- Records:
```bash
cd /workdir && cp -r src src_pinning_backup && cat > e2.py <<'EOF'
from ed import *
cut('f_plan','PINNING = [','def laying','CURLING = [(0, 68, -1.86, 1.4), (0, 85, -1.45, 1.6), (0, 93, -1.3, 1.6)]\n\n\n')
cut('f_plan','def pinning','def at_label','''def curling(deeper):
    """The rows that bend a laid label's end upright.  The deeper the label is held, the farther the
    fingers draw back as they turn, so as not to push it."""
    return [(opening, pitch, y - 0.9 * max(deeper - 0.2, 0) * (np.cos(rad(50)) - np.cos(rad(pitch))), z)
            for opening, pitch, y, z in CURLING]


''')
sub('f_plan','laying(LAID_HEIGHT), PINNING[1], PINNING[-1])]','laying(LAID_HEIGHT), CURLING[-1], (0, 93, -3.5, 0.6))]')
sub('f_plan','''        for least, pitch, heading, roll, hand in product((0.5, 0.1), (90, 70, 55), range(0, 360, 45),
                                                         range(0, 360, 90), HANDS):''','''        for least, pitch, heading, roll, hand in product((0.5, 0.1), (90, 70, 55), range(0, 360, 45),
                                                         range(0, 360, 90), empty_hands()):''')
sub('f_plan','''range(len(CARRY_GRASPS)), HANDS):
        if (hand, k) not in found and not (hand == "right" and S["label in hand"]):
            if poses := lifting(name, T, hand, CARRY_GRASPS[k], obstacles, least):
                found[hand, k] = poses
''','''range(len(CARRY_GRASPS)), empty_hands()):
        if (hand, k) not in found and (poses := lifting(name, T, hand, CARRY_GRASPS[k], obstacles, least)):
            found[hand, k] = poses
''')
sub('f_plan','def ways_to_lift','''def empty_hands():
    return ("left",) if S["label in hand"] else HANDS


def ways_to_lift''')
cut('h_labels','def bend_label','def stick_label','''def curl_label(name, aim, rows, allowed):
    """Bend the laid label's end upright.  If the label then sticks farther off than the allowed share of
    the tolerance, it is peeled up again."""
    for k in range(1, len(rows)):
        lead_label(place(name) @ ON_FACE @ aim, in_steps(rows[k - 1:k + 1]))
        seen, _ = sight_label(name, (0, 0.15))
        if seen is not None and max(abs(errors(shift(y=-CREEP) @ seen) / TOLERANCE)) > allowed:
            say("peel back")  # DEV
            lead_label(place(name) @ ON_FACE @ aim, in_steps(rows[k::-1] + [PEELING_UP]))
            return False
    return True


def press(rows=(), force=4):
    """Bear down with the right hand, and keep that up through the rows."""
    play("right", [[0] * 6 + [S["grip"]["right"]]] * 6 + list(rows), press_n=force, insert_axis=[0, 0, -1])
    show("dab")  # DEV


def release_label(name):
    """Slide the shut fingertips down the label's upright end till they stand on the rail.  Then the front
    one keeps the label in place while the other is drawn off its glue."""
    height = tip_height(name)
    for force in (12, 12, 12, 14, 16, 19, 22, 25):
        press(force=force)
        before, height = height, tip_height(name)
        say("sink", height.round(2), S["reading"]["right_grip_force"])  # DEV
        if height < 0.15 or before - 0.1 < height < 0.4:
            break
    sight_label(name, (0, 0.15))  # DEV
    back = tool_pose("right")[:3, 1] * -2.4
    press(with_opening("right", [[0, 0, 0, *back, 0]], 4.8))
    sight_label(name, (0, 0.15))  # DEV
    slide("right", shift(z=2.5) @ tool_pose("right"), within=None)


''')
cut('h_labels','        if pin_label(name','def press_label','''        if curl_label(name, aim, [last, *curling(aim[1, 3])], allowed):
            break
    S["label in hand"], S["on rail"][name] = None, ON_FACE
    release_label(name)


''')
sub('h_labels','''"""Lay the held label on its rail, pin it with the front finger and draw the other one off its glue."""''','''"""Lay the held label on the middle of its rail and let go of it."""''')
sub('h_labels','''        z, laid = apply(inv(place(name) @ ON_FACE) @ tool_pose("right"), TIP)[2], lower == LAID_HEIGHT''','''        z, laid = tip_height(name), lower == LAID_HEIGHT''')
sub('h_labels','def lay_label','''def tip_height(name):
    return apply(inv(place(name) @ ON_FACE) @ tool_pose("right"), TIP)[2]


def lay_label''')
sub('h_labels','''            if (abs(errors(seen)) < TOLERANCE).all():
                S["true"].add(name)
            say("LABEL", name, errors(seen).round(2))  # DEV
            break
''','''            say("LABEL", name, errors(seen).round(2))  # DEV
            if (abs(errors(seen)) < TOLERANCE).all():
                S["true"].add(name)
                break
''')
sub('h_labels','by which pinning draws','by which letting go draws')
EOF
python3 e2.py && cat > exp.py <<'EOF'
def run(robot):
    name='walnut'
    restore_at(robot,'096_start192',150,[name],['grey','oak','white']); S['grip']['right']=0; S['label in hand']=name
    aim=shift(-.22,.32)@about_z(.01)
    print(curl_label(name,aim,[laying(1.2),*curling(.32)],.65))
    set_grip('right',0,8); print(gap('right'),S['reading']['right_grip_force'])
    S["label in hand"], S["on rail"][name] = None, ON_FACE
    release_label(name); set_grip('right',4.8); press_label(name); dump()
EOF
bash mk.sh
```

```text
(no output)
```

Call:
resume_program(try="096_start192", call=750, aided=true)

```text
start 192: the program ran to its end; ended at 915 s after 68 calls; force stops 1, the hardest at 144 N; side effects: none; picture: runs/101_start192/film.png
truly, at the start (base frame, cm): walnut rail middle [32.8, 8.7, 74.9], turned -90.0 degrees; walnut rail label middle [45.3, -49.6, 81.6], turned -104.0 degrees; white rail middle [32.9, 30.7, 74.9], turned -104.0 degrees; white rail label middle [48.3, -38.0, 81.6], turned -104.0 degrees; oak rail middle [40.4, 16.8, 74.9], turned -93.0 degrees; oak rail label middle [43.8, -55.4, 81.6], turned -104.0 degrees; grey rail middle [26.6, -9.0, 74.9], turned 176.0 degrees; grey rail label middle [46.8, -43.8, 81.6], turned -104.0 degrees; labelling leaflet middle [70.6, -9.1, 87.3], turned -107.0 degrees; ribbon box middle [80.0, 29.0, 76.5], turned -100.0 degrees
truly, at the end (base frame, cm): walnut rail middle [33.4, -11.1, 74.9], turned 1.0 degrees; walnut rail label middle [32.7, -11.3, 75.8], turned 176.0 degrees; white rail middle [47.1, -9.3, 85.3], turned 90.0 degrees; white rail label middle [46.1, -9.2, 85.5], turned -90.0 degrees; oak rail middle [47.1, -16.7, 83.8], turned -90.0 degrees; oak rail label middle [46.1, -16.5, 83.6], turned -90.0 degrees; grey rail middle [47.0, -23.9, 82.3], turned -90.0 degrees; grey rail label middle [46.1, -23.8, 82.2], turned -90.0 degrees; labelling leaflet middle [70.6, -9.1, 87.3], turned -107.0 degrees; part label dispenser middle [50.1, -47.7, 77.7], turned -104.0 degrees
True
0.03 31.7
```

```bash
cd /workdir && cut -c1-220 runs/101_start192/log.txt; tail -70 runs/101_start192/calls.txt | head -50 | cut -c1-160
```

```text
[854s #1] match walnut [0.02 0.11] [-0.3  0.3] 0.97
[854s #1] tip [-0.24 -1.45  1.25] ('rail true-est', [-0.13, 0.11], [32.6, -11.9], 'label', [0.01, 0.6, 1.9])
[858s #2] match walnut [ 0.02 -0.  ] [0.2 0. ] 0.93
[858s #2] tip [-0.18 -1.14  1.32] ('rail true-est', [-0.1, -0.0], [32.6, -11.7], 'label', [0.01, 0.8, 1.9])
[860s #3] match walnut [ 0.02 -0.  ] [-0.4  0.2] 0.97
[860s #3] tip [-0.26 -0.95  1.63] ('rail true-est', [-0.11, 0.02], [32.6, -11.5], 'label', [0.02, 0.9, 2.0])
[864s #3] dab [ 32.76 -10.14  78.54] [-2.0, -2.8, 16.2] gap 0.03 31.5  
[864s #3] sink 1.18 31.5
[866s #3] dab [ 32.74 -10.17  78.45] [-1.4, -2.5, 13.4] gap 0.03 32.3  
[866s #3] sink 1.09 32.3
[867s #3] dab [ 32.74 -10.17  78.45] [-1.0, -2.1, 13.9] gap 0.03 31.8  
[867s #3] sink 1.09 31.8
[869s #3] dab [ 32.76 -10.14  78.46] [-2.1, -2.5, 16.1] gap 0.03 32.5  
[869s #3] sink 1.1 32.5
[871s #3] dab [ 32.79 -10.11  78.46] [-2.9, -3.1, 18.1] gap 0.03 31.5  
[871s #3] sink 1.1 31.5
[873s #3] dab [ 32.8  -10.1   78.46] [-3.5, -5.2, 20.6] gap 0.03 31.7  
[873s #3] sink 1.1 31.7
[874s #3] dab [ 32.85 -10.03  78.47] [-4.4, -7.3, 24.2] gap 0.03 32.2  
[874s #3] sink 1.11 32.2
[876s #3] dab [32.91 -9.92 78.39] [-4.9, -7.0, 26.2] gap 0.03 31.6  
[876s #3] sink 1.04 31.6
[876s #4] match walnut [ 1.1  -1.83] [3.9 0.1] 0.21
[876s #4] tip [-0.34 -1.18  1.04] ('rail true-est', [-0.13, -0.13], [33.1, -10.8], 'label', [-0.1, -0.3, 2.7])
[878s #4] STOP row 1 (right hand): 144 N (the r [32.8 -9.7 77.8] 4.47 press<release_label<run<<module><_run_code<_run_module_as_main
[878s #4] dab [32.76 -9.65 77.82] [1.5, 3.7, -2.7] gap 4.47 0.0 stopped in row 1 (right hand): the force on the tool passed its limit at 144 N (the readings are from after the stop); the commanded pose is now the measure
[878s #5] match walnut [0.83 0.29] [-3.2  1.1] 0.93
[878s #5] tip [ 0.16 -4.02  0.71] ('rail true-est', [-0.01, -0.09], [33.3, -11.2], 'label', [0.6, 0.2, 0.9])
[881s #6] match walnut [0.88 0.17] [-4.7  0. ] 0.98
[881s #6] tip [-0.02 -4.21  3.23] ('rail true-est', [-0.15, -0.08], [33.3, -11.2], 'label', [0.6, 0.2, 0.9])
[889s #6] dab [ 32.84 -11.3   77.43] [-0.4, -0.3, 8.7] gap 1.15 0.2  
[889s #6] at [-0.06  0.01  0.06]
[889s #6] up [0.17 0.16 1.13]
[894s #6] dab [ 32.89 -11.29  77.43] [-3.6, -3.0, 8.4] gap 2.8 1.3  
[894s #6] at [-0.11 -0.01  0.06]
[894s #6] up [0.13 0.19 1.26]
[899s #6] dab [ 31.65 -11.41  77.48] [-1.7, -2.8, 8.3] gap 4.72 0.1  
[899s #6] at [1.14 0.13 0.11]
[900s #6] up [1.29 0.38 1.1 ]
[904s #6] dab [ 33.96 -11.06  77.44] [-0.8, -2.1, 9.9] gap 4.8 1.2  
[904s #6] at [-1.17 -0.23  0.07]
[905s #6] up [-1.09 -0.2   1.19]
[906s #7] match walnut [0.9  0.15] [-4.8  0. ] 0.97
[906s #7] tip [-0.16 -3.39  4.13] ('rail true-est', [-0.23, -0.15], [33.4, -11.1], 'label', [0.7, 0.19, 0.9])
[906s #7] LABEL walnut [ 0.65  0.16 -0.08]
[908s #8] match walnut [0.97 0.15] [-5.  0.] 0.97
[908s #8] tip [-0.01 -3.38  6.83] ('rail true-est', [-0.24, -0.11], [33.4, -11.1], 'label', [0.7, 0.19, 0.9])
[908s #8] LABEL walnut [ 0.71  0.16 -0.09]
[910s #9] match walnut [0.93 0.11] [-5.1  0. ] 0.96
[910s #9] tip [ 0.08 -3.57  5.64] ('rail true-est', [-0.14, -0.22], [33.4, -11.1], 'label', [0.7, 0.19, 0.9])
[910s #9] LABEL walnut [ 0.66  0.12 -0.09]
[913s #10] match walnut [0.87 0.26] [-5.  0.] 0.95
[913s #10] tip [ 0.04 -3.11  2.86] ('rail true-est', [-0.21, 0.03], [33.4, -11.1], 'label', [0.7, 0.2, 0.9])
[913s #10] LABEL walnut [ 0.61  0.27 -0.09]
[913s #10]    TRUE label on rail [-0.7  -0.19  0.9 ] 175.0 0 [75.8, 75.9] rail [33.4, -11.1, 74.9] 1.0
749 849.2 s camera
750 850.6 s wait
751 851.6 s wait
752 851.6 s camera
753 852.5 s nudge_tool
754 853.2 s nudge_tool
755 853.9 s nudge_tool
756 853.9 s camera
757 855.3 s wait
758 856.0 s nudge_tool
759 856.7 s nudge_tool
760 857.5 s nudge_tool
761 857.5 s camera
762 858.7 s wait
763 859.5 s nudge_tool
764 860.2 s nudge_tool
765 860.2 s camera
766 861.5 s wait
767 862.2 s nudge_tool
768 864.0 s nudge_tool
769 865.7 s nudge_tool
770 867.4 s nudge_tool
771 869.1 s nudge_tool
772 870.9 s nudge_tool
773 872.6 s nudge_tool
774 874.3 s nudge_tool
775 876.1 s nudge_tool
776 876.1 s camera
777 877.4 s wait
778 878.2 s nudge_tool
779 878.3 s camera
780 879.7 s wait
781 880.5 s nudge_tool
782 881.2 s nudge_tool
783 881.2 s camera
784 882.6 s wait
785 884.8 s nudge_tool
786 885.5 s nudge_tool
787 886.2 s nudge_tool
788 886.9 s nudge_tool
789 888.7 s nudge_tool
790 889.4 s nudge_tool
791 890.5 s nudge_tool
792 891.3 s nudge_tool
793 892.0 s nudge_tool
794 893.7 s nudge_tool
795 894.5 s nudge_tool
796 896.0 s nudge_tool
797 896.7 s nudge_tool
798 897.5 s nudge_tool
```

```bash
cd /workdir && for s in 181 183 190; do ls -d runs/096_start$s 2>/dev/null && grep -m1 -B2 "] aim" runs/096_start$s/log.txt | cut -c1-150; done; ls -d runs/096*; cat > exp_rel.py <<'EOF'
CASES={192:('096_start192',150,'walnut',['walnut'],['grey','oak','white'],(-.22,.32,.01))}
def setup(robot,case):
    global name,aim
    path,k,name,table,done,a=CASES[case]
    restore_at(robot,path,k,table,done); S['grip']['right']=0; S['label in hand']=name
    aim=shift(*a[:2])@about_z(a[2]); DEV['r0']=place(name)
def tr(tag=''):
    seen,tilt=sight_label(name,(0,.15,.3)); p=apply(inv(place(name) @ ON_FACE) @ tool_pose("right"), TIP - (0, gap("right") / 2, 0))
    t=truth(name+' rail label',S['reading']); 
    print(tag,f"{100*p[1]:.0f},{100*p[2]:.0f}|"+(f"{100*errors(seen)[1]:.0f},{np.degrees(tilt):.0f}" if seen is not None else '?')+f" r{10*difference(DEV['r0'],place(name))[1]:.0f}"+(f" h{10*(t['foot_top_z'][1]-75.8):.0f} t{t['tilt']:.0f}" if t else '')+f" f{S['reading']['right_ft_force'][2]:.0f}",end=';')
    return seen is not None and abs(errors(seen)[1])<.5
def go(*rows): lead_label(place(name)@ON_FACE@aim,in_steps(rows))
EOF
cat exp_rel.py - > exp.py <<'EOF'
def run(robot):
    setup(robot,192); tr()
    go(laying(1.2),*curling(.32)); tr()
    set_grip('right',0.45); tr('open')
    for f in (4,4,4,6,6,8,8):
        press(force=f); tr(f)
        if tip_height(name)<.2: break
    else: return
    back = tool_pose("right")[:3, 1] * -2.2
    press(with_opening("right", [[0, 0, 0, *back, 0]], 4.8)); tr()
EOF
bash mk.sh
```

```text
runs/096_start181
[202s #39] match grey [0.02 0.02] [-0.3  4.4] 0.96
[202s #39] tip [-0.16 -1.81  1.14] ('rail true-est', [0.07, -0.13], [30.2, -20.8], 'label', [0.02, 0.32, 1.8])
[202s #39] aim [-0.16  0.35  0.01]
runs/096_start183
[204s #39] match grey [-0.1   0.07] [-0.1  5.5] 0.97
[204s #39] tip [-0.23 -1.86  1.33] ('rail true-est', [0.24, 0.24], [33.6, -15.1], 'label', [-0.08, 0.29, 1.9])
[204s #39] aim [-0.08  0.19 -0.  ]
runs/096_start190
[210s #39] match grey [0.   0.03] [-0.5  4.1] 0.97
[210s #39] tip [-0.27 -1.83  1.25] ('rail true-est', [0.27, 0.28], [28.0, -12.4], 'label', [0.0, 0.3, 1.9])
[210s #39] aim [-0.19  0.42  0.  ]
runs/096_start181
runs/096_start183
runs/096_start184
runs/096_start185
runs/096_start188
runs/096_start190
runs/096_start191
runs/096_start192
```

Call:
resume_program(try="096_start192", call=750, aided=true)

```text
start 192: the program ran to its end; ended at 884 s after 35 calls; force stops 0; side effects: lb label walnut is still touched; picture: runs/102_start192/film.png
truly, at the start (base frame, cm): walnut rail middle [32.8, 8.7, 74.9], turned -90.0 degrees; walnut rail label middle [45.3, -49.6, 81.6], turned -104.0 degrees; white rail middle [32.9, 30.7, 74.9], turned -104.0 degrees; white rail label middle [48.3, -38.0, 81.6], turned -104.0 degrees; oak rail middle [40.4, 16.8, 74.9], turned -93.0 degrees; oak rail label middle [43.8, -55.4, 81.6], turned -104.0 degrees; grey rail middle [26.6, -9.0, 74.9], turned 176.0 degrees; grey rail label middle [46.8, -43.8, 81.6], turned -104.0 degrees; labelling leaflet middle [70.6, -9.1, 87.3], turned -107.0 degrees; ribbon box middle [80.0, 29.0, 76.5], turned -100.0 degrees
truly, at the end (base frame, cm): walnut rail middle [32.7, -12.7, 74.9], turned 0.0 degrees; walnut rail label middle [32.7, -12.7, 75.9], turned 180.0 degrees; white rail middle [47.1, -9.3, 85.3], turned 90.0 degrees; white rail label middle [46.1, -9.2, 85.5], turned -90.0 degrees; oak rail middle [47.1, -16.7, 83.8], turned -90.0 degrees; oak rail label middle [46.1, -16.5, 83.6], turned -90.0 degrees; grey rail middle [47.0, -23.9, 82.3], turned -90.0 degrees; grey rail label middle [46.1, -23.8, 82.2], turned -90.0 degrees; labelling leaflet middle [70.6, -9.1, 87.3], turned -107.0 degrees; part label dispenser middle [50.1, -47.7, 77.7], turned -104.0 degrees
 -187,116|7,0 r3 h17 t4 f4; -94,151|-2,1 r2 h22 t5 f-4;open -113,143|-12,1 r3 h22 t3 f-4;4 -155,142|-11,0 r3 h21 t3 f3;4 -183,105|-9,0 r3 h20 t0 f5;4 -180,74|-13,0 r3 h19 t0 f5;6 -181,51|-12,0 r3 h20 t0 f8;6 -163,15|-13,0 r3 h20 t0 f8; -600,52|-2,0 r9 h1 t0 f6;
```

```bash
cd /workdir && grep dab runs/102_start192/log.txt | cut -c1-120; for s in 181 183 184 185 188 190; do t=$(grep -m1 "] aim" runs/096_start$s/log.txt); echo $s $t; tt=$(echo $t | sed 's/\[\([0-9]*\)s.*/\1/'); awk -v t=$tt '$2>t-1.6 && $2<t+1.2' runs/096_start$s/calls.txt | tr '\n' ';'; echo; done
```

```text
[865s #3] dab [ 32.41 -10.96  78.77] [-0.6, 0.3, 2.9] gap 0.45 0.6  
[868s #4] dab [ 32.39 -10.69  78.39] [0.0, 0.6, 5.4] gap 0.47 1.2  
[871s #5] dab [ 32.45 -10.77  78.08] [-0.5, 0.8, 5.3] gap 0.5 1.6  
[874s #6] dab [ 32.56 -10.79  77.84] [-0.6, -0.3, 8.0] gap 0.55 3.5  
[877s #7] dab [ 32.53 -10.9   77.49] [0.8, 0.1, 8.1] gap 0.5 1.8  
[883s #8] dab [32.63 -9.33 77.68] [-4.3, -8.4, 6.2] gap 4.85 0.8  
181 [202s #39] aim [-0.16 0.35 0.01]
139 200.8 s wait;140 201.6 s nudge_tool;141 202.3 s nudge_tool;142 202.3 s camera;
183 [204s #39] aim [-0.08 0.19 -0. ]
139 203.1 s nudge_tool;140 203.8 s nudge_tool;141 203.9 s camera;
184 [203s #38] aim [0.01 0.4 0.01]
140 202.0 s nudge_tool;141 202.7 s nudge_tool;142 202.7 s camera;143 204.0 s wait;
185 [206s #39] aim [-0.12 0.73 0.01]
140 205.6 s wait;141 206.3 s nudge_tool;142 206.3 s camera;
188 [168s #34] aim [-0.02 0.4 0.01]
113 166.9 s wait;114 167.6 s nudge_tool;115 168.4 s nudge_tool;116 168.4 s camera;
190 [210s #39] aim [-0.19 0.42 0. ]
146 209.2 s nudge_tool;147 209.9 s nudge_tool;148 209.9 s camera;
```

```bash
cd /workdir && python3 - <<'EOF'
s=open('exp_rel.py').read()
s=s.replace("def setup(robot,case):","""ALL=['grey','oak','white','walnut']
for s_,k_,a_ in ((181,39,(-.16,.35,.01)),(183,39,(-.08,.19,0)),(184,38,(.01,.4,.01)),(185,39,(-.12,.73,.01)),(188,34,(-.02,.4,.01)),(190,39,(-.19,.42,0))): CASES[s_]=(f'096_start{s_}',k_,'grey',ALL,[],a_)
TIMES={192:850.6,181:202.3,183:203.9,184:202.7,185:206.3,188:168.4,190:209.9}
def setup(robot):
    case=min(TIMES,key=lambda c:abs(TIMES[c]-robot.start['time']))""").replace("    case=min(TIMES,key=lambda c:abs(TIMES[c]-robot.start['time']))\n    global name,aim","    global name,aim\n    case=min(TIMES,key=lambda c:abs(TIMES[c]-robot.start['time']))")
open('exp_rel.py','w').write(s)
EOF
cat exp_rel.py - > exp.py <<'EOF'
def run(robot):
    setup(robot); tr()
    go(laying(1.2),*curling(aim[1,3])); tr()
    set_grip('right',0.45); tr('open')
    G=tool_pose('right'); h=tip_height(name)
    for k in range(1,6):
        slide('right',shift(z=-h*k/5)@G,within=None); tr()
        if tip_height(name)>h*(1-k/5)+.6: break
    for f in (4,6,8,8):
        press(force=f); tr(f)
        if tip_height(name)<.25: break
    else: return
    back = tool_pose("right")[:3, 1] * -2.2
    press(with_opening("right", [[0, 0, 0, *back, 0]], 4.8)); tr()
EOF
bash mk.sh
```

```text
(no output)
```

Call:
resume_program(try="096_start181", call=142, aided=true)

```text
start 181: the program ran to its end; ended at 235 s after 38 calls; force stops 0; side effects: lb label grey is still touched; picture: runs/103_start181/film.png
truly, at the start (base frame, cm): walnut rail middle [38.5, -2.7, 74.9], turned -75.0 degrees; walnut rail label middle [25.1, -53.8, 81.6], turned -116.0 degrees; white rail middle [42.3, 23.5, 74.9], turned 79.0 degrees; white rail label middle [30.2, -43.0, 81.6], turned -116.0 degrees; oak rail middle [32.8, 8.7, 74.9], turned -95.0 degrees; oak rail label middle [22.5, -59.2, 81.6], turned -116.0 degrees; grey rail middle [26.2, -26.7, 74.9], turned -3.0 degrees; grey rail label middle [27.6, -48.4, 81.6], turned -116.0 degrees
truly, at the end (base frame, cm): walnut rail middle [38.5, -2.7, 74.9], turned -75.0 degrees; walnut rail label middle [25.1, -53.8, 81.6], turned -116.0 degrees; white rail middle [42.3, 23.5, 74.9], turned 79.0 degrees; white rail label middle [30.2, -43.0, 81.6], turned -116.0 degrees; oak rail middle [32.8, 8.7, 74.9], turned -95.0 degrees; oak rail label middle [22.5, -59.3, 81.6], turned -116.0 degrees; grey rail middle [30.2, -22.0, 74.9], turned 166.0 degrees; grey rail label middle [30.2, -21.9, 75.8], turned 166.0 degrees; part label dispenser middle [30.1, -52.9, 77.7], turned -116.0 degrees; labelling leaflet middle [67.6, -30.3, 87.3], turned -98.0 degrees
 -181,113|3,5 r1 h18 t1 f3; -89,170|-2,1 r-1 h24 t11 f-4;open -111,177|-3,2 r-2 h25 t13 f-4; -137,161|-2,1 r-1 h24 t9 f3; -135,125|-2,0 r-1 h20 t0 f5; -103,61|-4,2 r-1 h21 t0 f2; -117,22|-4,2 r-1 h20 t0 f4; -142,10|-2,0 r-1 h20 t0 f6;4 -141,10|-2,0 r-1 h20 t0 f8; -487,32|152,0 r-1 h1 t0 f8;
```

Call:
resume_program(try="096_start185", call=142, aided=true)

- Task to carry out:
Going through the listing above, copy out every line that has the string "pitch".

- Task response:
    return [(opening, pitch, y - 0.9 * max(deeper - 0.2, 0) * (np.cos(rad(50)) - np.cos(rad(pitch))), z)
            for opening, pitch, y, z in CURLING]
sub('f_plan','''        for least, pitch, heading, roll, hand in product((0.5, 0.1), (90, 70, 55), range(0, 360, 45),
                                                         range(0, 360, 90), HANDS):''','''        for least, pitch, heading, roll, hand in product((0.5, 0.1), (90, 70, 55), range(0, 360, 45),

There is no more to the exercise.